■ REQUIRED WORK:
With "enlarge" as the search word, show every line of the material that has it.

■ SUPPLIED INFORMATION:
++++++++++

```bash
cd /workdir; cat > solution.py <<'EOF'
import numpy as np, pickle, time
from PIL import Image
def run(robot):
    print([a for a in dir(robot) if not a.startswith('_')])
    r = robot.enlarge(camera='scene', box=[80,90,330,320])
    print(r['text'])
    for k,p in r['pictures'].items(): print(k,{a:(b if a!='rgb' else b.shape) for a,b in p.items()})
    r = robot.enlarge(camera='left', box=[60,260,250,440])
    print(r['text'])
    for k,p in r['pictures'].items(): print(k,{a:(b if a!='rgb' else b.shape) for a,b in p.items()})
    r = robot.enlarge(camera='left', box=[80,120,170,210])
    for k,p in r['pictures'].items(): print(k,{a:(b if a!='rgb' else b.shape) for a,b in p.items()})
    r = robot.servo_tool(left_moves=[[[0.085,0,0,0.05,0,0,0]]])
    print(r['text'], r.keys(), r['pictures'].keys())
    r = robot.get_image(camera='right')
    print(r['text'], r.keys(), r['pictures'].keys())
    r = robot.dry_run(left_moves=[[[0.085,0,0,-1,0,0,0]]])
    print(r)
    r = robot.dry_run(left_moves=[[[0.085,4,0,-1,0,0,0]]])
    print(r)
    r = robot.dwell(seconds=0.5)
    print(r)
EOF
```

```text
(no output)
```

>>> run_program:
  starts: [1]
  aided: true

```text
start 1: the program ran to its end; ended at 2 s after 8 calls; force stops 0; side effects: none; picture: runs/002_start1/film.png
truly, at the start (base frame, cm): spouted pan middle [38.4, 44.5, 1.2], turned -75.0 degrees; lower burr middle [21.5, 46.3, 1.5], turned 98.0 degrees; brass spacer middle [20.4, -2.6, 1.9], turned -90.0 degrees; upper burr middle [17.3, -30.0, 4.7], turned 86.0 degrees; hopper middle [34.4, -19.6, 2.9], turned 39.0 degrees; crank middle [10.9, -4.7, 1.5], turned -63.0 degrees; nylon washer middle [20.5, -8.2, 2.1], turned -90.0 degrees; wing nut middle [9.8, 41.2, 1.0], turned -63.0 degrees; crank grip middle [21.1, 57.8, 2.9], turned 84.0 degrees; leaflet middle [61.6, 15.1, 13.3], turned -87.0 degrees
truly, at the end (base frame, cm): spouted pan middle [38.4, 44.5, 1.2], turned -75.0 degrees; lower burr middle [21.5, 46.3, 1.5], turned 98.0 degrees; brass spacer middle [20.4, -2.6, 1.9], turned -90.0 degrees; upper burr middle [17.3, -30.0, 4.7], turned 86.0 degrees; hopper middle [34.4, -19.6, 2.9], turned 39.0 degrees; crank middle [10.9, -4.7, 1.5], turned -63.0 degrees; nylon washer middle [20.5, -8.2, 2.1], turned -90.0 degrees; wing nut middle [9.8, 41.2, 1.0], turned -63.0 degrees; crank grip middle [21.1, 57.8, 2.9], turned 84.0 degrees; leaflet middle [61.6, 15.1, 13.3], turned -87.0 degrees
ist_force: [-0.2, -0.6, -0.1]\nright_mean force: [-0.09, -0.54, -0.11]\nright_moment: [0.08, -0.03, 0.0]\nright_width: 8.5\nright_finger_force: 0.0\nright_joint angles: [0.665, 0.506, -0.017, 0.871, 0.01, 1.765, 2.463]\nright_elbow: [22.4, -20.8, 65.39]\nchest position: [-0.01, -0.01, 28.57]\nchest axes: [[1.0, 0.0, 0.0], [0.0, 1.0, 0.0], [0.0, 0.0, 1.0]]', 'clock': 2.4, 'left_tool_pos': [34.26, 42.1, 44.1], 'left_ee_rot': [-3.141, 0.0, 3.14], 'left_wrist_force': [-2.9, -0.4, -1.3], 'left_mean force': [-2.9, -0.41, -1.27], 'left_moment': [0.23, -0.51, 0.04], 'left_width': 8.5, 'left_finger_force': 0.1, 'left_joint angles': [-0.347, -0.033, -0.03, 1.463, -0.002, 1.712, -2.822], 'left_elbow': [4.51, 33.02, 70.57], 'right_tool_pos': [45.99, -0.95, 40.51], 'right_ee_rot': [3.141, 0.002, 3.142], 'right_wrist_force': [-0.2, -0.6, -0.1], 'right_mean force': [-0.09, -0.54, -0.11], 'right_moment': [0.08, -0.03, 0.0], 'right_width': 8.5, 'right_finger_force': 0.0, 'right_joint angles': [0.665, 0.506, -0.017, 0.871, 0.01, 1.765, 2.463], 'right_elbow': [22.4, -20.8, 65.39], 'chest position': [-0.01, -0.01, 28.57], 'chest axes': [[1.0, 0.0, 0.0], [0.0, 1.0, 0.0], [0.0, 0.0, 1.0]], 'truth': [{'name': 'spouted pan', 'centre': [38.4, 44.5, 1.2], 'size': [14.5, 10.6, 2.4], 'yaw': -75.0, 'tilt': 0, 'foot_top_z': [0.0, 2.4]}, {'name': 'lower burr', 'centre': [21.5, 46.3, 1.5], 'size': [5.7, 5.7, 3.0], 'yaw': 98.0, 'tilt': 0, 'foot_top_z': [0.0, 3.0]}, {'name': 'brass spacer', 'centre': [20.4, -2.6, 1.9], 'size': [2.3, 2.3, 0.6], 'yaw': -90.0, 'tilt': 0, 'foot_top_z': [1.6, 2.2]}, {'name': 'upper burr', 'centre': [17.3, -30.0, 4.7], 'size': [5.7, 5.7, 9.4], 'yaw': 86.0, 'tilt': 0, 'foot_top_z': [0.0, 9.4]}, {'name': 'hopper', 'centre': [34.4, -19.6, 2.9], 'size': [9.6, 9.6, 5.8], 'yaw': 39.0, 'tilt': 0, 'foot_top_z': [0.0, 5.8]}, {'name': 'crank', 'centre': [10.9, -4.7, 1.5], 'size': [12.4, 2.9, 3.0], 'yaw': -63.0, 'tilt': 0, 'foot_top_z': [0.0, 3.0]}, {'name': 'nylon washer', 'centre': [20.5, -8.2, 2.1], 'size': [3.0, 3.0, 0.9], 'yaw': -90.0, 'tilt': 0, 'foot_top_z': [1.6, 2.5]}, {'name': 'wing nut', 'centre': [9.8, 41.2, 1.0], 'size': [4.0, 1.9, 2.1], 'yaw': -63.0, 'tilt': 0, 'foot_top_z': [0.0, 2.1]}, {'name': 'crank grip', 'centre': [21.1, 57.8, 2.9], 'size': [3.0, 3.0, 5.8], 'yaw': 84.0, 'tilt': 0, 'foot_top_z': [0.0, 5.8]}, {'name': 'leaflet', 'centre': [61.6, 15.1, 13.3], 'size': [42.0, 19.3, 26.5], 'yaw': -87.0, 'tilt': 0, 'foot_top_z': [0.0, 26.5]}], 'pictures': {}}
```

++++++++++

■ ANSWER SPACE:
    r = robot.enlarge(camera='scene', box=[80,90,330,320])
    r = robot.enlarge(camera='left', box=[60,260,250,440])
    r = robot.enlarge(camera='left', box=[80,120,170,210])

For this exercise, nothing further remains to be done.